It's been used for eons – thousands of years, in fact – to treat a whole host of health issues. And modern science agrees – the herb ginseng helps our bodies stay fighting fit. If you're pondering adding a little ginseng to your diet, here are a few great reasons to try it.
What is Ginseng?
Ginseng is a plant, the root of which is used in traditional medicine. Known as an "adatogen", ginseng reportedly helps our bodies adjust to stressful situation.

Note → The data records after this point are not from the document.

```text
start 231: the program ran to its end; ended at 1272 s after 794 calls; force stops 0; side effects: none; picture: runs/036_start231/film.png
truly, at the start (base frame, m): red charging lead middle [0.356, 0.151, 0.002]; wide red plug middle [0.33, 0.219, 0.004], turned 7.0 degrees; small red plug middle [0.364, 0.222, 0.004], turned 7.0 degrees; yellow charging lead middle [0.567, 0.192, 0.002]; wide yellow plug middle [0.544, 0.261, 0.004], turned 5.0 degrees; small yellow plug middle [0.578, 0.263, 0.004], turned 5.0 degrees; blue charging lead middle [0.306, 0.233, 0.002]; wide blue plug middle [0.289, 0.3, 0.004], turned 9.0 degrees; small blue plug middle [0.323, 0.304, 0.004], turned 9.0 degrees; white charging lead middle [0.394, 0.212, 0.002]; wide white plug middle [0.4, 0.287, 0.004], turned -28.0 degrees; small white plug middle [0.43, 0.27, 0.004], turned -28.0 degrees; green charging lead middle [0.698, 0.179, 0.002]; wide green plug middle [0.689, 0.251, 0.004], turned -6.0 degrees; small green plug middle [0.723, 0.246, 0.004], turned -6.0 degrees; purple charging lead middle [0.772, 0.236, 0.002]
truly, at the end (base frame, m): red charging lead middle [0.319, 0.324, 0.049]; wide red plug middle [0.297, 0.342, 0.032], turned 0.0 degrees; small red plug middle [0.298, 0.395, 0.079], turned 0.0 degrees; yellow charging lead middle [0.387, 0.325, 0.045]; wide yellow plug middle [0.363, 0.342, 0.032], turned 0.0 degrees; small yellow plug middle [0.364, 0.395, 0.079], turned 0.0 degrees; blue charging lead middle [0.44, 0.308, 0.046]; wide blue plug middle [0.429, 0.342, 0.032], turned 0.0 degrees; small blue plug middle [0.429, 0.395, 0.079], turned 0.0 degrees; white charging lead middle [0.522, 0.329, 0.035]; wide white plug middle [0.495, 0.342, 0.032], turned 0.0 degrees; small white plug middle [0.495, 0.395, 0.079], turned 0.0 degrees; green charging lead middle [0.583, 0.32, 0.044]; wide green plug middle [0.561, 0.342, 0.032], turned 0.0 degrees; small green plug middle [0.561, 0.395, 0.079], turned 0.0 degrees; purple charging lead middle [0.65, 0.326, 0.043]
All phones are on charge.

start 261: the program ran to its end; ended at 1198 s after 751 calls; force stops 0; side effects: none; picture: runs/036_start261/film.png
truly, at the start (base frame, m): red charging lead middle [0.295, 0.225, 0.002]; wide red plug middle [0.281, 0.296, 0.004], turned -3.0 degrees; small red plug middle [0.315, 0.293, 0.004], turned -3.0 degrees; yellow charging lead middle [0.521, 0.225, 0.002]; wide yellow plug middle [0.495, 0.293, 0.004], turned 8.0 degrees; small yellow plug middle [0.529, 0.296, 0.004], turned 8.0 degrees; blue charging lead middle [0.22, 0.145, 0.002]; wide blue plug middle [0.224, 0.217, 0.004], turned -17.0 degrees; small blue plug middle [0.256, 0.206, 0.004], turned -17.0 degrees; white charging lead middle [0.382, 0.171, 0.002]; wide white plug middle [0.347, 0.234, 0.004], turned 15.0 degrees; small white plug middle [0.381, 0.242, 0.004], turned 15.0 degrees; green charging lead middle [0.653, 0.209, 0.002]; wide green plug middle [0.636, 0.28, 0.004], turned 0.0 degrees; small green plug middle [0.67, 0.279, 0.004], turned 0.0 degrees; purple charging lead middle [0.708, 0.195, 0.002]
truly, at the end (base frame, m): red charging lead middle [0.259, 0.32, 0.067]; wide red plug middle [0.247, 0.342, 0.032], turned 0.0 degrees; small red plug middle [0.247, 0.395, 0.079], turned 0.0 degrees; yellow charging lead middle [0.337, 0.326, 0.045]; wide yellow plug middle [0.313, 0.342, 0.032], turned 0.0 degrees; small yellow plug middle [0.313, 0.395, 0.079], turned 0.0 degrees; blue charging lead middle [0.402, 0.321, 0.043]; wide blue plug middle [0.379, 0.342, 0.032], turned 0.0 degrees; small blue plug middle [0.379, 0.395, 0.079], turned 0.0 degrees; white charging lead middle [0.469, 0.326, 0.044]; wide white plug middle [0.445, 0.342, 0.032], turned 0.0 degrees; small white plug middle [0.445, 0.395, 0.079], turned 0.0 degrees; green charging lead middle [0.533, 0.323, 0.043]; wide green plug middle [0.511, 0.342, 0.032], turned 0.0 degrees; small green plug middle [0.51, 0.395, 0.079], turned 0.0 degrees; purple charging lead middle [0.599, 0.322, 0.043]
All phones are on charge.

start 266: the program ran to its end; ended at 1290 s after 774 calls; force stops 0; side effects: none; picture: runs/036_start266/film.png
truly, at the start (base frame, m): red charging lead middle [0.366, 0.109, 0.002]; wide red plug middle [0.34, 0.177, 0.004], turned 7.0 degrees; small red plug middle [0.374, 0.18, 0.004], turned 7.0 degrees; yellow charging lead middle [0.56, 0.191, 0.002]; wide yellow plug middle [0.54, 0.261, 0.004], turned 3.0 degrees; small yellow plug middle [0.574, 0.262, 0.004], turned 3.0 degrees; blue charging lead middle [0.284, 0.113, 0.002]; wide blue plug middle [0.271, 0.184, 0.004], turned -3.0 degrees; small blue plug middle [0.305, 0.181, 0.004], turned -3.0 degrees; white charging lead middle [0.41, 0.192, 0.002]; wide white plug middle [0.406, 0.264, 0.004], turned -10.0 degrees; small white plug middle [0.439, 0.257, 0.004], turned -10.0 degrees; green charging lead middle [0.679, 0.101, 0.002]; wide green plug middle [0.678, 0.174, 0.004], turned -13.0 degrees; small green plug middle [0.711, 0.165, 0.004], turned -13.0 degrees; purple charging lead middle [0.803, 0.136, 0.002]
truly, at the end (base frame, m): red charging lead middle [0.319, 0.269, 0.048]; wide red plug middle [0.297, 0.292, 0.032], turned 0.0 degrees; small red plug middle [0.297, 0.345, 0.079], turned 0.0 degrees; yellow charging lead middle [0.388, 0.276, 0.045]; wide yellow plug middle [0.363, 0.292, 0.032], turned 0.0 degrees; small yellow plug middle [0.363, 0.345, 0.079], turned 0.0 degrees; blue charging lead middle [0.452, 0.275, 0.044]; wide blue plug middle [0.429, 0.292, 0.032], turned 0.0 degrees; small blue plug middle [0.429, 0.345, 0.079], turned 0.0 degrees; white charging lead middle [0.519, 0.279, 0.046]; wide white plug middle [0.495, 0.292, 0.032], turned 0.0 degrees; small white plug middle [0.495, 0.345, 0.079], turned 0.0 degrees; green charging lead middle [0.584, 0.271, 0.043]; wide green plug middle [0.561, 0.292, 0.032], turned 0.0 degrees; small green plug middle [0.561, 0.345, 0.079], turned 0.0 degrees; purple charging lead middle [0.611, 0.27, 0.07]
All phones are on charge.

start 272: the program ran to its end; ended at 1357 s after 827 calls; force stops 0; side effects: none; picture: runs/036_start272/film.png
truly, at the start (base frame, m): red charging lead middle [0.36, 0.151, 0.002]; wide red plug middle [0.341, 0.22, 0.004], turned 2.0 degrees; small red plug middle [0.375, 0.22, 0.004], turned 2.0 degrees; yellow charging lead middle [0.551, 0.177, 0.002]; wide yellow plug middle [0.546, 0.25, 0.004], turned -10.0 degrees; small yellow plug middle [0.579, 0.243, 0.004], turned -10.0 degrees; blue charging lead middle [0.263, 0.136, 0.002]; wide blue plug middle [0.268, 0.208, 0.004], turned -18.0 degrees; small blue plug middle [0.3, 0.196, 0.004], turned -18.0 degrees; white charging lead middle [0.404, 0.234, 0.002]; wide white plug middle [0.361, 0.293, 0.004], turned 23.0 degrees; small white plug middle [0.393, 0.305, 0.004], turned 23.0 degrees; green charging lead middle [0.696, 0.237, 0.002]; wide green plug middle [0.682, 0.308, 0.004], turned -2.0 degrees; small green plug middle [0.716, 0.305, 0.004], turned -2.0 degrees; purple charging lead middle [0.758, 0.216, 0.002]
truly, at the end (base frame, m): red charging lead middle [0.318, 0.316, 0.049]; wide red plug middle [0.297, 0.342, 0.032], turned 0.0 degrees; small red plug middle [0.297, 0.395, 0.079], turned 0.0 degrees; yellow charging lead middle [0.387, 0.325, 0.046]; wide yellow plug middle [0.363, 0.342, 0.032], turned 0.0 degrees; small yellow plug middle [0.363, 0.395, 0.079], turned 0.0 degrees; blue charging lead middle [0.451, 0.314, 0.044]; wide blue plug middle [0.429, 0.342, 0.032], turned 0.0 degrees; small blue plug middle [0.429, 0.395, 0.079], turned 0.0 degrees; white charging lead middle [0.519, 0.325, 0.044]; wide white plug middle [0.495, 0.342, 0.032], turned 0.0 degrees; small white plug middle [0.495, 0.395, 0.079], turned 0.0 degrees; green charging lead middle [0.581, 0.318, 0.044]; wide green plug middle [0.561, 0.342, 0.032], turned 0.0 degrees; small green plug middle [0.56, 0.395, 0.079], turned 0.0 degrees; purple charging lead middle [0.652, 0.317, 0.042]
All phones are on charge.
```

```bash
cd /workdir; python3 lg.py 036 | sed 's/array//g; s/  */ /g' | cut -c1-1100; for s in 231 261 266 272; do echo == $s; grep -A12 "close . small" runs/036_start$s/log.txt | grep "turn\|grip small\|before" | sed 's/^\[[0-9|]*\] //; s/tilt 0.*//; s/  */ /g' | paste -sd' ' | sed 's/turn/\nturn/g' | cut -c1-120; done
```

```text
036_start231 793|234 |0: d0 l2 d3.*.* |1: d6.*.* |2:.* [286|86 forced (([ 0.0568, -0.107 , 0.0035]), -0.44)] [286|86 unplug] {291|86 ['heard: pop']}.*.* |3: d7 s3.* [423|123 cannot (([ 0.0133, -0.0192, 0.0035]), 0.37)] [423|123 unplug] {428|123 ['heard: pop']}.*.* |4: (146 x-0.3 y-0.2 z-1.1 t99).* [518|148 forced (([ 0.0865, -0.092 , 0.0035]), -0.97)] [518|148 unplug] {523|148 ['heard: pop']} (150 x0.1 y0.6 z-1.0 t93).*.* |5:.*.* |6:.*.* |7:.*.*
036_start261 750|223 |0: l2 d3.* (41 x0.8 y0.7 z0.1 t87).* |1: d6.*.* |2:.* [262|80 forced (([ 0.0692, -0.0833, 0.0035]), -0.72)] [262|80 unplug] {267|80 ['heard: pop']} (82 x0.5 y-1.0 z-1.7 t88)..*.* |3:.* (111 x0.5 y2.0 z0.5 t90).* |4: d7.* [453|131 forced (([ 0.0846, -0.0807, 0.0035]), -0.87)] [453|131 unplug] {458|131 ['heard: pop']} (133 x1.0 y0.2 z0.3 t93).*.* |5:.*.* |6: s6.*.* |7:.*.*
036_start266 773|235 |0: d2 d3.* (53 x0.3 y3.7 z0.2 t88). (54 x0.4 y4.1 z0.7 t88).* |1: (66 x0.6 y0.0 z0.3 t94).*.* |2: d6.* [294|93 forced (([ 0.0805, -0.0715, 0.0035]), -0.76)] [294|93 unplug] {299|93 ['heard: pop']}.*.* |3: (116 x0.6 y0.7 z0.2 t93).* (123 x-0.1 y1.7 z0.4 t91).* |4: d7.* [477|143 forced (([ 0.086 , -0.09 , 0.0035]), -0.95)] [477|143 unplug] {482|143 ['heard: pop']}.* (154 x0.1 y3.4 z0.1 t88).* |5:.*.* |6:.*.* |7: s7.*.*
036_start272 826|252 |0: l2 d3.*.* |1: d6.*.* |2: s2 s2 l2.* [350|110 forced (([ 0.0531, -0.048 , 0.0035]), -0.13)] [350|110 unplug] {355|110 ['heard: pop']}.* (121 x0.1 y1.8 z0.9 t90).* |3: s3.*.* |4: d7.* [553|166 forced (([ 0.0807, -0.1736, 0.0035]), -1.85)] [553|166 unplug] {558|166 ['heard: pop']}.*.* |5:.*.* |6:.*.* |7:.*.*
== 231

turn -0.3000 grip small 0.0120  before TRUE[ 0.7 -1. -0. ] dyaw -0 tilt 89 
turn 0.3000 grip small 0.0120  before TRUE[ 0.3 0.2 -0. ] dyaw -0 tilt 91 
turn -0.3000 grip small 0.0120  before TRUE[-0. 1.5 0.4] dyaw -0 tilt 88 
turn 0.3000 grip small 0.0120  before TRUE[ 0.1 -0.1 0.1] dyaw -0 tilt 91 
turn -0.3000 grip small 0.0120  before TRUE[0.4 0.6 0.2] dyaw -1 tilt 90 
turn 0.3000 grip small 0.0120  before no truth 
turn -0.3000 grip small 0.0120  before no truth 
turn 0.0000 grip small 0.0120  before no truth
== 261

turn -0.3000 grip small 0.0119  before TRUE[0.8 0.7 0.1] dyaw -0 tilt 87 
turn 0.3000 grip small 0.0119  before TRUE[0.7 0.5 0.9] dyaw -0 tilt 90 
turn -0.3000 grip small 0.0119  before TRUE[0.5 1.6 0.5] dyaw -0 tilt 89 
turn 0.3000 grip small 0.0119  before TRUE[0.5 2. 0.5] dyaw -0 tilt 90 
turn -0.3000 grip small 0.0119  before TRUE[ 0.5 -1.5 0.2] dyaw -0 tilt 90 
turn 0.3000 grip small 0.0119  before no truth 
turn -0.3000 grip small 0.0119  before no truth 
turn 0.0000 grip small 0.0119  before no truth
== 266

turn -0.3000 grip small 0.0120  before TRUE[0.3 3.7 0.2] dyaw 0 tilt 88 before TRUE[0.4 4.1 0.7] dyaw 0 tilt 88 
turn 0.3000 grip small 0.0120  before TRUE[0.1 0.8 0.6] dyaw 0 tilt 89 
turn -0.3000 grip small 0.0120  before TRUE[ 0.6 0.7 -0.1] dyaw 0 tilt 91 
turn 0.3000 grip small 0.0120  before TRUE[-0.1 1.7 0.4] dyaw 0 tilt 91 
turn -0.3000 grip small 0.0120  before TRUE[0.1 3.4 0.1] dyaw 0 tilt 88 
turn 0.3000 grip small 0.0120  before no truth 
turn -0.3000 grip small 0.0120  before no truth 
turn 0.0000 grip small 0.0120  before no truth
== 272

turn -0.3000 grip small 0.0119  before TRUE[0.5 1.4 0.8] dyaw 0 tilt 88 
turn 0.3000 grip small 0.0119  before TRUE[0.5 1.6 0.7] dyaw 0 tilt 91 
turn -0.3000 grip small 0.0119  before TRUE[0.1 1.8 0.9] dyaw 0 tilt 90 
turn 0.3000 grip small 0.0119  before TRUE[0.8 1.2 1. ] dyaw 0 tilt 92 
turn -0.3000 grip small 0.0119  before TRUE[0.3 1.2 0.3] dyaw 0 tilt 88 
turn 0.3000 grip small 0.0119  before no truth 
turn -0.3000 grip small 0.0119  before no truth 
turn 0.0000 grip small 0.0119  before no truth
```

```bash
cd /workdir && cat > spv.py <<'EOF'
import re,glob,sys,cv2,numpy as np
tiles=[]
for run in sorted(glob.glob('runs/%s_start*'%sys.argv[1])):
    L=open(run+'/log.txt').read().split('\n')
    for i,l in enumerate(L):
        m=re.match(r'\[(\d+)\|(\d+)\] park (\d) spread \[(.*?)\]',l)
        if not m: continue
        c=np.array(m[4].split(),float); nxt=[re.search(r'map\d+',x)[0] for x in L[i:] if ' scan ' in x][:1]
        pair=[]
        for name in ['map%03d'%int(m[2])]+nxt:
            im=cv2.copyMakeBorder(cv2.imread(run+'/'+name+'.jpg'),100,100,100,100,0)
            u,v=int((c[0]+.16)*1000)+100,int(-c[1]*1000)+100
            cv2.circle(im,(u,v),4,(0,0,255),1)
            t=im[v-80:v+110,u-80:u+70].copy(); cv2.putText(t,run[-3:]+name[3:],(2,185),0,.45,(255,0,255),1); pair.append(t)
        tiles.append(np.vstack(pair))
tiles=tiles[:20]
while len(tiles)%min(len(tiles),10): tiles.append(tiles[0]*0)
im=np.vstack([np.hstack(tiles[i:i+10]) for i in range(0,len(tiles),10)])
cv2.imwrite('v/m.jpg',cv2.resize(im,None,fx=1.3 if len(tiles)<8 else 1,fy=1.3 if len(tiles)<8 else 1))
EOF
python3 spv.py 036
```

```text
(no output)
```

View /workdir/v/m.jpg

It's grown in the northern hemisphere – namely China, Siberia and Korea – so the ginseng you see in your supermarket is likely imported.
Is Ginseng Safe?
While most people can safely incorporate ginseng into their daily diet, it does come with a warning. Since ginseng can cause sleep issues, headaches and migraines, digestive complaints and allergies, it's wise to consult your health care professional before using it. And if you're breastfeeding or are pregnant, you shouldn't take it at all.
Benefits of Ginseng
There's a reason why the perennial plant has been used for more than 5000 years. Actually, there are several reasons! Here are a few to ponder:
- Relieves stress: While it's a stimulant, ginseng also stabalises the metabolism while aiding relaxation. You may also find it gives you a nice subtle shot of energy.
- Aids weight management: Some studies have found that ginseng berry could help people manage their weight, as it suppresses the appetite.
- Slows ageing: We all want to stay young. And apparently ginseng slows down ageing, due to its high antioxidant content.
- Manage menstruation: When that time of the month hits, ginseng might be the ticket to relieving painful cramps and helping you get on with your day.
- Boost libido: In men, ginseng is said to reduce erectile dysfunction and other conditions.
How to Take Ginseng
Ginseng is widely available in its natural form, or as a tea, tablet or extract. Ask your local health food supplier about their range and – as previously mentioned – get the tick of approval from your practitioner before you try ginseng.